Howard Becker (1928-2023) a apporté une contribution significative à l’analyse de la déviance à travers son ouvrage Outsiders (1963). Son approche remet en question le fonctionnalisme qui considère la déviance comme le symptôme d’une désorganisation sociale. Il s’éloigne également de ceux qui voient la déviance comme le résultat d’une maladie mentale ou d’une pathologie. Selon Becker, la déviance n’est pas une caractéristique inhérente à l’individu, mais plutôt un label ou une étiquette attribuée par la société. Ainsi, la déviance découle de l’interaction entre un acte spécifique et le regard que la société porte sur cet acte, conduisant à une typologie particulière.

Becker souligne que l’individu ne devient véritablement déviant qu’à partir du moment où il est désigné comme tel par autrui. Ce processus d’étiquetage contribue à la création de l’unité sociale en mettant en pratique le système normatif de la société.

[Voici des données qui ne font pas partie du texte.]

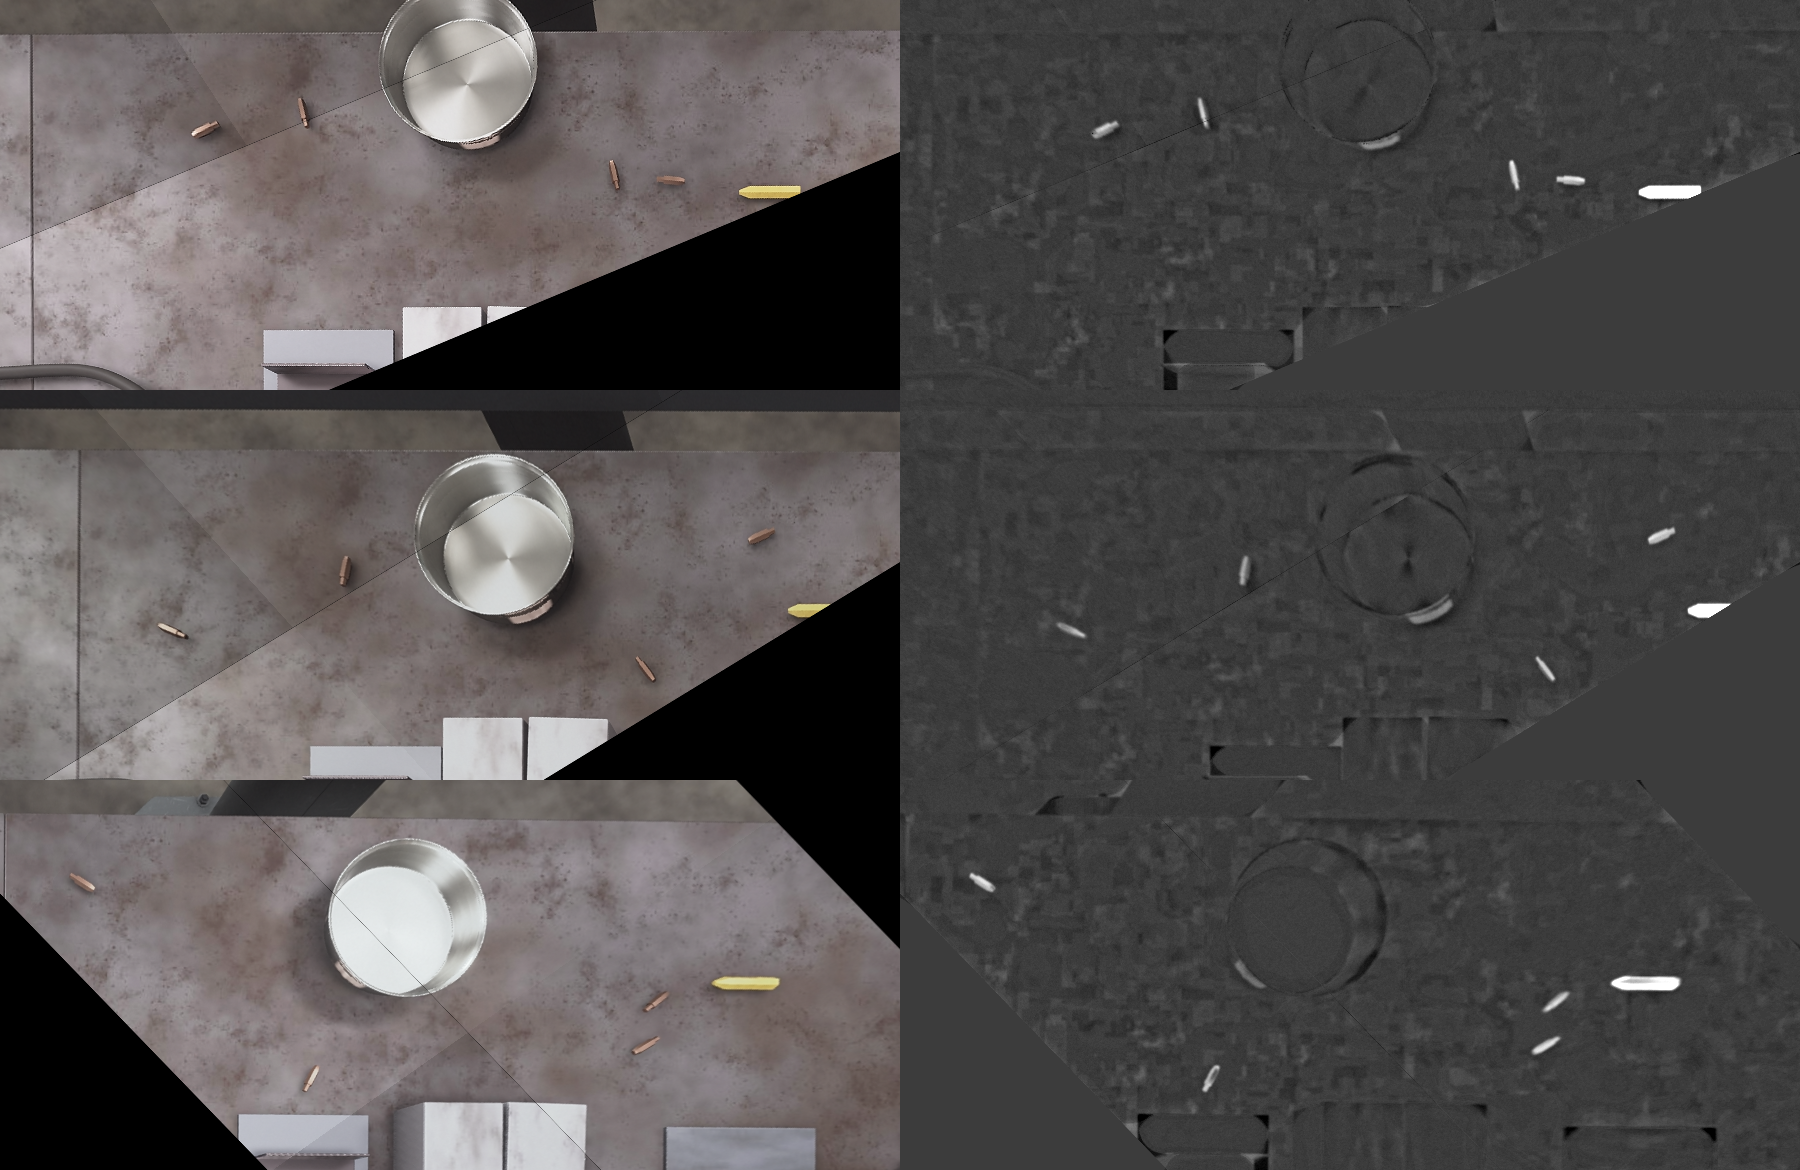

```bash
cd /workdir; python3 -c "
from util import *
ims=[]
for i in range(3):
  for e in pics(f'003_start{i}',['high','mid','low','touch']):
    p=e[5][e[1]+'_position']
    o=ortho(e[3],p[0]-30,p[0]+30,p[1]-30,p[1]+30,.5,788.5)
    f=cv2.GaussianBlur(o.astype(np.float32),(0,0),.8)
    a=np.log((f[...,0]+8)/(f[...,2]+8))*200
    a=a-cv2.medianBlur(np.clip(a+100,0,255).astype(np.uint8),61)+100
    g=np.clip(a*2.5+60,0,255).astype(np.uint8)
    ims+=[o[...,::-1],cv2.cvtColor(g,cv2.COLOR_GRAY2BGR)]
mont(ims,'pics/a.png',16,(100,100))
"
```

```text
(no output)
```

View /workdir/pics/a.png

Il introduit également le concept de « carrière déviante ». Une fois étiquetés comme déviants, les individus risquent de se conformer à leur rôle de déviants, rendant difficile le retour à la normalité. Ils peuvent être entraînés dans une carrière de déviance qui se construit graduellement, considérant même la criminalité comme un métier qui s’apprend. Cette carrière peut éventuellement conduire à l’intégration dans un groupe organisé de déviants, comme illustré par l’exemple des fumeurs de marijuana.